Thursday, February 1, 2018

Dave Reviews: Garden Sculptures of Hate

Topiary

Nothing says peace and relaxation like a sculpture garden. Except... not this sculpture garden.


Topiary is a game for two to four players based on a simple presence: take your people and put them on the edge of a sculpture garden so they can see as many sculptures as possible. The trick, because there's always a trick, is that you don't know what's in the garden at the start of the game except for the middle sculpture in a 5x5 grid.

At the start you get a hand of three tiles and a pile of little meeple folk. Each turn you place a meeple next to one of the tiles, either orthogonally so it looks straight down a row, or at a corner so that it can see in a diagonal path. Then you take a face-down tile into your hand and place a tile in the open spot (it can be the one you just picked up). Whatever line a meeple looks down, they can see the sculpture directly in front of them and others going back as long as the ones behind are taller than the ones in front. Thus a meeple could see everything in a 2-3-4-5 line, but only the first two in a 2-5-3-4 line.

At the end of the game, your score consists of three things: the sum of all the sculptures your meeples can see in their lines of sight; bonuses based on multiple sculptures of the same type in any single meeple's line of sight; and tiles in hand that are worth as much or less than a sculpture of that type that at least one of your meeples can see. Most points come from the first total, and all scoring requires you to get as many sculptures in front of your meeples as possible.

It sounds relaxing until you realize the flip side of this is that you can also make sure as few sculptures as possible are in front of your opponents' meeples.

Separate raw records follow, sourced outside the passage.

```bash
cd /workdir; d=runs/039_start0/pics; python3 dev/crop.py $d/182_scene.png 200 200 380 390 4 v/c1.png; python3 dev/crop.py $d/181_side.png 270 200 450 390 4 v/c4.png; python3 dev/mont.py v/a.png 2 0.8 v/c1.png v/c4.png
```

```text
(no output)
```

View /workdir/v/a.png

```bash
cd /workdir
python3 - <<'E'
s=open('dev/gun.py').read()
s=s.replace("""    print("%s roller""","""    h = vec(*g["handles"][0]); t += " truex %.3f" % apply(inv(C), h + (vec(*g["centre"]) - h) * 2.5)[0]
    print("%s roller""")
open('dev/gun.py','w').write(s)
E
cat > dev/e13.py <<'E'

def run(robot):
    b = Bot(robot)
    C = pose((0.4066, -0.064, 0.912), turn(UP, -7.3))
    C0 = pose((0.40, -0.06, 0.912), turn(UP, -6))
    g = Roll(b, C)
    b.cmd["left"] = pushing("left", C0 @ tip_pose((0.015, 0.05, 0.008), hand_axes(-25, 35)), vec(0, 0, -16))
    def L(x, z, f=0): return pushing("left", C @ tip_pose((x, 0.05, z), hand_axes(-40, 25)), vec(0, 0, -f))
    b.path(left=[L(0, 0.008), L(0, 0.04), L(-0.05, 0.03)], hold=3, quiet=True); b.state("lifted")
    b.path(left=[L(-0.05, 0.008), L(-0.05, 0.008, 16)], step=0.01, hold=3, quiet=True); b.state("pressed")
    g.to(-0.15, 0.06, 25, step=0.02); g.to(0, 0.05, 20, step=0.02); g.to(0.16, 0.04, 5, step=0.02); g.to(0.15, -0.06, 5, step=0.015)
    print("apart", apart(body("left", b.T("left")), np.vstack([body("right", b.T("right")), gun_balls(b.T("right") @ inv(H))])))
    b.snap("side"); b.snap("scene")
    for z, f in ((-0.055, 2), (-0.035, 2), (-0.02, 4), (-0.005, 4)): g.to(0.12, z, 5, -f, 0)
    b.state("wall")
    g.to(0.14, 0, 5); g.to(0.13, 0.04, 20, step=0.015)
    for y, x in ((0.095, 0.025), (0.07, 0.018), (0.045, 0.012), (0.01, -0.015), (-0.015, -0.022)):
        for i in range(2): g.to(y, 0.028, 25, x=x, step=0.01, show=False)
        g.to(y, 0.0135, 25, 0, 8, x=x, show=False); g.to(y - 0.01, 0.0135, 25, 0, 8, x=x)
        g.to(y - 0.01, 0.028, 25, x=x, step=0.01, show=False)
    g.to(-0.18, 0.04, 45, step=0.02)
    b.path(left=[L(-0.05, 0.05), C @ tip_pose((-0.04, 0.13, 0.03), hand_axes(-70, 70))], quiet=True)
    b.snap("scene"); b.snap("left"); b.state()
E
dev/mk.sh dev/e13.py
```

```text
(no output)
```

The theme of this game does not match the play at all, because this game is a total fuck-you hate fest. If you have a 5-height sculpture in hand and an opponent is setting up a long visible line, drop that thing in front of all the other sculptures and that meeple's only getting five points. You can frequently screw people out of more than five points that way, and sometimes create a line for yourself where that five is at the back, making tactics of screwing over your opposition usually more effective than playing peacefully and just trying to help yourself. Unless, of course, everyone knows how to fuck each other over and so everyone plays carefully so as to minimize the ability of others to screw them.

It's a little weird to rate how good this game is, because the expectation of what you're going to get looking at the box is entirely undercut by the gameplay. I can't think of an aesthetic off-hand that would have worked particularly well, but almost anything would have been better than this. That said, the game itself is reasonably good, but its casual setup doesn't really fit the strategy required to win. It does not appear to be the intent of the creator to make a game where someone is almost guaranteed to be called a son of a bitch at some point. That's what we have, though.

Topiary is a light game with some clever ideas; a casual design with a rage-inducing best strategy. It's a game worth playing, but at the same time I don't know what type of player I would recommend this to. Maybe one who's willing to draw angry faces in sharpie on the tiles.

Score: Seven growly-looking T-Rex trees out of eleven.